Also, a study group would be great.
 
  • #19
CD said:
If you can disable the video plugin and manage to click through the slides on your own I can put up a passworded copy of videos. I don't really know what their usage rules are but since I use linux I started stripping and saving the videos.

Also, a study group would be great.

I don't quite know how to do this. I wouldn't want the slides apart from the videos. But let me see how session two goes and we'll talk. At this point I am up for a study session.


Did you see that Christine Dantas had some questions about the poset structure of the moves and how they related to Causal Sets and to GR causality? Of course causality in GR does force a poset structure on events. Two events have a causal relation if they are timelike related, in each other's light cones. But causality isn't even defined for spacelike related events; different coordinates will have them in different orders.

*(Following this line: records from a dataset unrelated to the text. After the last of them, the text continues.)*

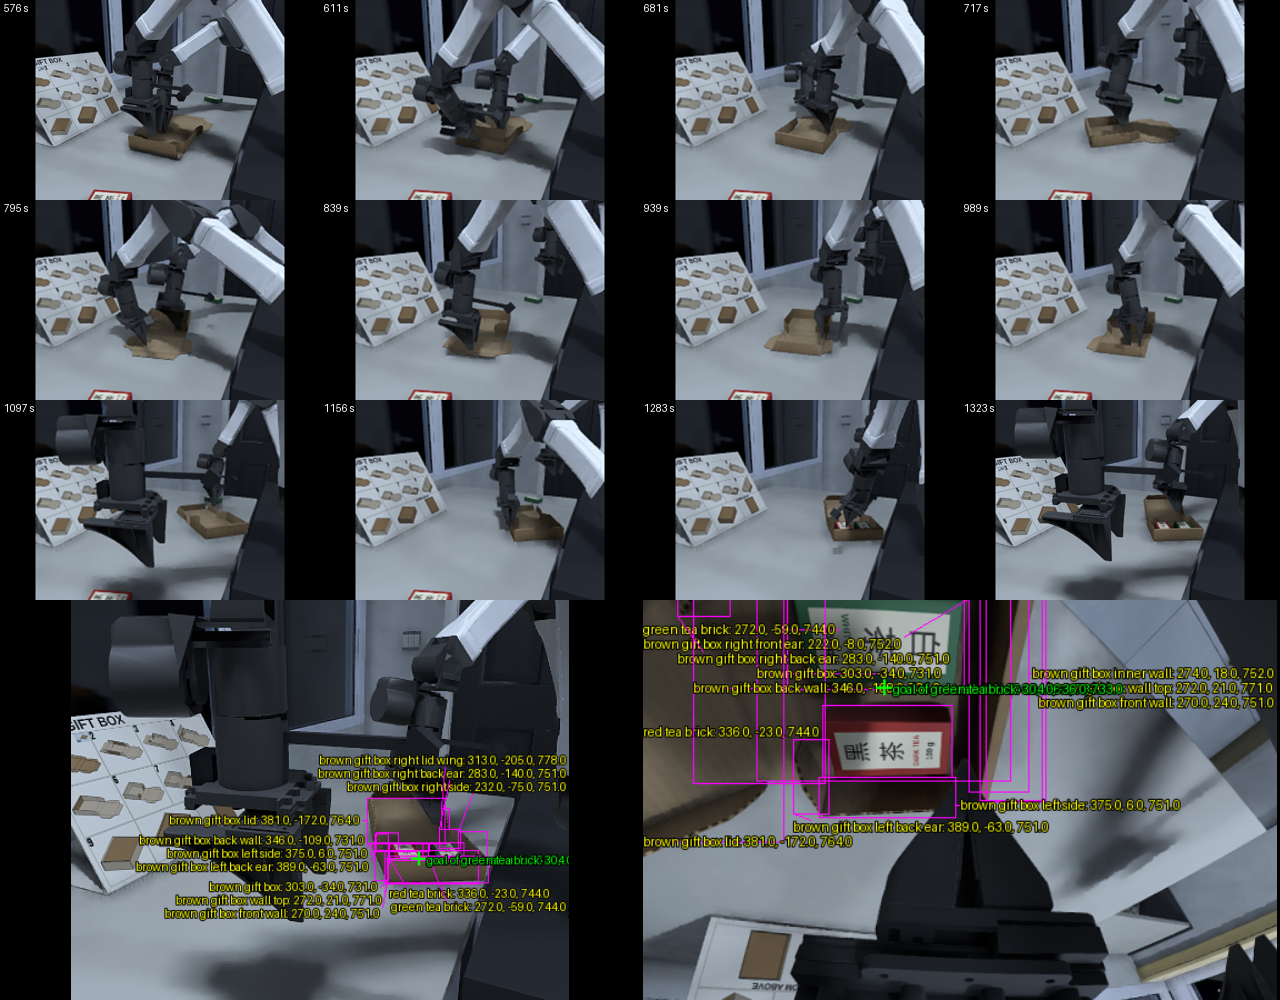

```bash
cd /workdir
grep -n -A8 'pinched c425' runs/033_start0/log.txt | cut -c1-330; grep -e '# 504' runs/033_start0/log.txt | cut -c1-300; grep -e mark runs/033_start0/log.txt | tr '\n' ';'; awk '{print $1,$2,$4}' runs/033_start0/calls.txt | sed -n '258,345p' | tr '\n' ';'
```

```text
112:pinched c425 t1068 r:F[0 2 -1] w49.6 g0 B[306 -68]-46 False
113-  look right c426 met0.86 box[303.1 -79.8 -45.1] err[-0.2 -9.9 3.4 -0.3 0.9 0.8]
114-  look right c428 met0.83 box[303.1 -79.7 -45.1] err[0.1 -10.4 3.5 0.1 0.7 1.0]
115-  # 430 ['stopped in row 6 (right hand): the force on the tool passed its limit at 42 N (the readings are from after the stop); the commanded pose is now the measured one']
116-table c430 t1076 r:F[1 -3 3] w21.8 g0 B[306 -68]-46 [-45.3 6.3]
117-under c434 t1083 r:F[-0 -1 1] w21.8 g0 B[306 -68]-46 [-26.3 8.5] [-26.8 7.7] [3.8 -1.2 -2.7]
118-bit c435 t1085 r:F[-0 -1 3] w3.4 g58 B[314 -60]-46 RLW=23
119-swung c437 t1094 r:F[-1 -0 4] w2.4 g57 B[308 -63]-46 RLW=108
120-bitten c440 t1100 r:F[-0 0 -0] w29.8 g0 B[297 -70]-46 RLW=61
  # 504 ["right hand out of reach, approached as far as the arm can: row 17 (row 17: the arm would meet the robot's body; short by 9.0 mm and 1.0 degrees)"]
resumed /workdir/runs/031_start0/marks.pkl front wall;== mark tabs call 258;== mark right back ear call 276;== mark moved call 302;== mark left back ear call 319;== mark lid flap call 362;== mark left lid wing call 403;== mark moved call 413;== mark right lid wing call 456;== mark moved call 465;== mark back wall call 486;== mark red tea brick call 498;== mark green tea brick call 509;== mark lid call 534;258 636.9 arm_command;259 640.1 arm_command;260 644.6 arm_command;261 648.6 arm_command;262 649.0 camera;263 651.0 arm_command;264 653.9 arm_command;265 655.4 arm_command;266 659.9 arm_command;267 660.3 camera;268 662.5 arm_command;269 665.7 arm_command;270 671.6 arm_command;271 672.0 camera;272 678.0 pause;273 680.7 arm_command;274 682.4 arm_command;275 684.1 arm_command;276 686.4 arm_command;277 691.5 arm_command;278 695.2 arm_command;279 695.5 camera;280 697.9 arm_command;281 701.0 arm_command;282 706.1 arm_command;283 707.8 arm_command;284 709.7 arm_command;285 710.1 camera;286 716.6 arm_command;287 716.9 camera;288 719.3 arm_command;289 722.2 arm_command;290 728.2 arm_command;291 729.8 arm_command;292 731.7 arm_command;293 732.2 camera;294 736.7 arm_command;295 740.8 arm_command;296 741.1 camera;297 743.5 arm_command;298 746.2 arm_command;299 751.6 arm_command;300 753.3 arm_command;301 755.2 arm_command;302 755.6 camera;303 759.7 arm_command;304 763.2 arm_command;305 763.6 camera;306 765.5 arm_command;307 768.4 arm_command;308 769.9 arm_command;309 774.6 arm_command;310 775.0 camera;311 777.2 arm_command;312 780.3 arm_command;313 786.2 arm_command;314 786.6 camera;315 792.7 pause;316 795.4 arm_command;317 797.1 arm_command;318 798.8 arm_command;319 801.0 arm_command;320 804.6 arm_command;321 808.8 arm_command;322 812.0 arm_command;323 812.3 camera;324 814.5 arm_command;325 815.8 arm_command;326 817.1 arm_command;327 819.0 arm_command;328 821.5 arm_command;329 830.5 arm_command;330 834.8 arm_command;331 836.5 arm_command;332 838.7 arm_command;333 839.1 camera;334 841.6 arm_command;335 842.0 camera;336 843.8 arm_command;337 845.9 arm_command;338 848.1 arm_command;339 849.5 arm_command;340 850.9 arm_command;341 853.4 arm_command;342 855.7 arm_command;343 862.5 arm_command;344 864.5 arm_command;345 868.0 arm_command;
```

Smolin is saying that his moves satisfy the axioms for causal sets. I don't recall exactly what they are. Can anybody copy them to this thread?
 
  • #20
Well I have the first 5 available to download. Just pm me if anyone needs them and I'll send you an address and password. You'd just have to click through the slides manually instead of letting the javascript or whatever it is that is doing it automatically while watching the videos.

Causal set C

Transitivity
\forall{x,y,z}\epsilon{C}(x\prec{y}\prec{z}\Rightarrow{x}\prec{z} )
Irreflexivity
\forall{x}\epsilon{C}(x!\prec{x})
Locally Finite
\forall{x,z}\epsilon{C}(cardinality ( y \epsilon C | x \prec y \prec z ) < \infty)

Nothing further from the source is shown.